Regarding today's offering, it installed and registered well on Win7 64-bit. However, when trying to OCR a 35-page scanned PDF it took almost an hour to get up to only *35%*. This is unacceptable, even without checking out its quality. Unacceptable.

Re: Giovanni's recommended VietOCR, it installed and registered well, but when trying to OCR the same 35-page PDF as above, it generated an "Out of memory" error message after only a couple of minutes. Unacceptable.

Re: XP-Man's recommended ABBYY FineReader 5.0 Pro, this is an excellent software (I know from using three other ABBYY products), but it reads only images and scans of documents, not PDFs.

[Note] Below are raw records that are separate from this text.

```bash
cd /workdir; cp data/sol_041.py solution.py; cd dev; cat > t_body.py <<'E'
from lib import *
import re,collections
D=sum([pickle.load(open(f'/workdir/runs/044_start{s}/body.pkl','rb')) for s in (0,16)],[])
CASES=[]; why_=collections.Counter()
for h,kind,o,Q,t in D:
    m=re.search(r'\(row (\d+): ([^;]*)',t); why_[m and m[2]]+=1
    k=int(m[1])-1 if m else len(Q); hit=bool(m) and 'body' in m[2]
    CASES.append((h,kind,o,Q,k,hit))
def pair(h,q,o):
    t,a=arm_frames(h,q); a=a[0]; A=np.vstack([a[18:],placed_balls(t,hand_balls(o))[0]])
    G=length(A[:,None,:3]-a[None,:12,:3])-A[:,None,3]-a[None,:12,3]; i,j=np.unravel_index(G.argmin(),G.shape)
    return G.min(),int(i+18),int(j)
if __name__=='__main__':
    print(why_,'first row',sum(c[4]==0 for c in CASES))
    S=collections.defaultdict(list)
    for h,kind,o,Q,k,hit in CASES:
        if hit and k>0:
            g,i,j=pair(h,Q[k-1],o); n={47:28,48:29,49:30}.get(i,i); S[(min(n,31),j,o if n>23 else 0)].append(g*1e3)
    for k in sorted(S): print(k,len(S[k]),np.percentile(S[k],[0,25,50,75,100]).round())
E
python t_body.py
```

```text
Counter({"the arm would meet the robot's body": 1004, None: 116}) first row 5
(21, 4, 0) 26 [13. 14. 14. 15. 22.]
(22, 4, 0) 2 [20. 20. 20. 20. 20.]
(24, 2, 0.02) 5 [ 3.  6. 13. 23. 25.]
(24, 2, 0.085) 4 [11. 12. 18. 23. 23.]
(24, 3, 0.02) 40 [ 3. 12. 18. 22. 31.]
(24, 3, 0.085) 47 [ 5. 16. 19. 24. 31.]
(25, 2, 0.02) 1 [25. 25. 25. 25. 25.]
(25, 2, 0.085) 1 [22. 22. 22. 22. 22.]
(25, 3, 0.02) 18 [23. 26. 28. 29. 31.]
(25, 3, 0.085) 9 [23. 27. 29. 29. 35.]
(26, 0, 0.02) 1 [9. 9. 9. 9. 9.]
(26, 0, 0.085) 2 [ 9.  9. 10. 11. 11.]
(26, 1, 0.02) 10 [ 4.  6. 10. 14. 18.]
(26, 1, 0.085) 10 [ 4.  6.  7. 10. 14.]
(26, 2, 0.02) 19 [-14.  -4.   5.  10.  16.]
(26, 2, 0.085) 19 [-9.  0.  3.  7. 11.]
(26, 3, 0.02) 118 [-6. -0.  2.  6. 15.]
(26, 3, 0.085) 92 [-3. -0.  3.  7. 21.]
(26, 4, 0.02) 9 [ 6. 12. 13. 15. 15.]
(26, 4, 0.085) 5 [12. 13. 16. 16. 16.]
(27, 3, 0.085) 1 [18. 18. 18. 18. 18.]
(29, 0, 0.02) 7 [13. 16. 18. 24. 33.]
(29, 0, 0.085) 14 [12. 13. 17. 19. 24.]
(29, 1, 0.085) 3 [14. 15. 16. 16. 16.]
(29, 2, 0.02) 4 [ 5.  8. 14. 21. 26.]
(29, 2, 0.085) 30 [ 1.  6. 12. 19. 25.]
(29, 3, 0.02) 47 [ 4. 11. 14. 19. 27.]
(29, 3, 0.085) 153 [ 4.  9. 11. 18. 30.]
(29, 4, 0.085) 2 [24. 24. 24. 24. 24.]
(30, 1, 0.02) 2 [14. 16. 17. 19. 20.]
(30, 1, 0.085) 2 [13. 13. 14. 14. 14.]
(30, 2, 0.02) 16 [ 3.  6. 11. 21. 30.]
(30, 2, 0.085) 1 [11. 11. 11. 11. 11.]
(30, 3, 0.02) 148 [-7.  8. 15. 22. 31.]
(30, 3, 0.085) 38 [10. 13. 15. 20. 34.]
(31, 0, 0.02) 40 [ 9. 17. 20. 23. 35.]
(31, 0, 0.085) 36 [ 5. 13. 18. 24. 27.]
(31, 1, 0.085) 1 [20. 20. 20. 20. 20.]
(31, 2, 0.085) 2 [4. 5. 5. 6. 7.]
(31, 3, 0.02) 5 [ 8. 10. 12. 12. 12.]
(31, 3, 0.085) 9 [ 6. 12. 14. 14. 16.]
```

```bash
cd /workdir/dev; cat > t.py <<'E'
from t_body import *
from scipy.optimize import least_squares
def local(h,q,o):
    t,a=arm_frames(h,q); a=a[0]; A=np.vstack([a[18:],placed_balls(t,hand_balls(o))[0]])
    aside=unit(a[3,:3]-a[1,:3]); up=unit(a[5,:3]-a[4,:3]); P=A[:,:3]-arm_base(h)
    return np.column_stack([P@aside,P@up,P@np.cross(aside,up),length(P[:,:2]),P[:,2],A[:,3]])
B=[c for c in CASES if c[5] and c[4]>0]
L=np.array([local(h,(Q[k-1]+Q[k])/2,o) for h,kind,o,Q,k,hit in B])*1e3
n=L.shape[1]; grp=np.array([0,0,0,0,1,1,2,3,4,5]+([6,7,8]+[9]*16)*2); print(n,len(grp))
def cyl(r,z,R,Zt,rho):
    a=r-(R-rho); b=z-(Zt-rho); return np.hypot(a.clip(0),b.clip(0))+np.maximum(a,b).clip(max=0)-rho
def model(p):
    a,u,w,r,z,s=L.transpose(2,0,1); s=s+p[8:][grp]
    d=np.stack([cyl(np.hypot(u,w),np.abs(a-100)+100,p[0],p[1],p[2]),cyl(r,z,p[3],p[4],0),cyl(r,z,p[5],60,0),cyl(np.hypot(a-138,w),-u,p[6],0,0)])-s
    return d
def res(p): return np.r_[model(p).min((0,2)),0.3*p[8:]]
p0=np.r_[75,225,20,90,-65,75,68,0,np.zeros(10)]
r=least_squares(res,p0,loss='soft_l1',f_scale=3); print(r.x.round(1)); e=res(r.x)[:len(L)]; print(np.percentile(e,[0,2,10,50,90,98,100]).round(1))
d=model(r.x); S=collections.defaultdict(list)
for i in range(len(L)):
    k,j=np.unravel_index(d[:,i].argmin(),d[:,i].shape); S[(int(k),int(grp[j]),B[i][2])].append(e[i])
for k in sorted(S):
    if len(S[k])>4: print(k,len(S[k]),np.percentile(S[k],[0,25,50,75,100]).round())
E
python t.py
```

I had to convert my 35-page PDF document to JPG images to try it. Having to convert a PDF to images just to OCR it is an added chore. Using it I was able to generate a Word document, but it was about 50% gibberish. Unacceptable.

To sum up, the best software (but not free) I have used is ABBYY PDF Transformer, which was featured on GotD a few weeks ago, and which I am lucky to have grabbed. It performed admirably on my test PDF, with about 98% accuracy, and included all pictures. Let's hope it comes around again.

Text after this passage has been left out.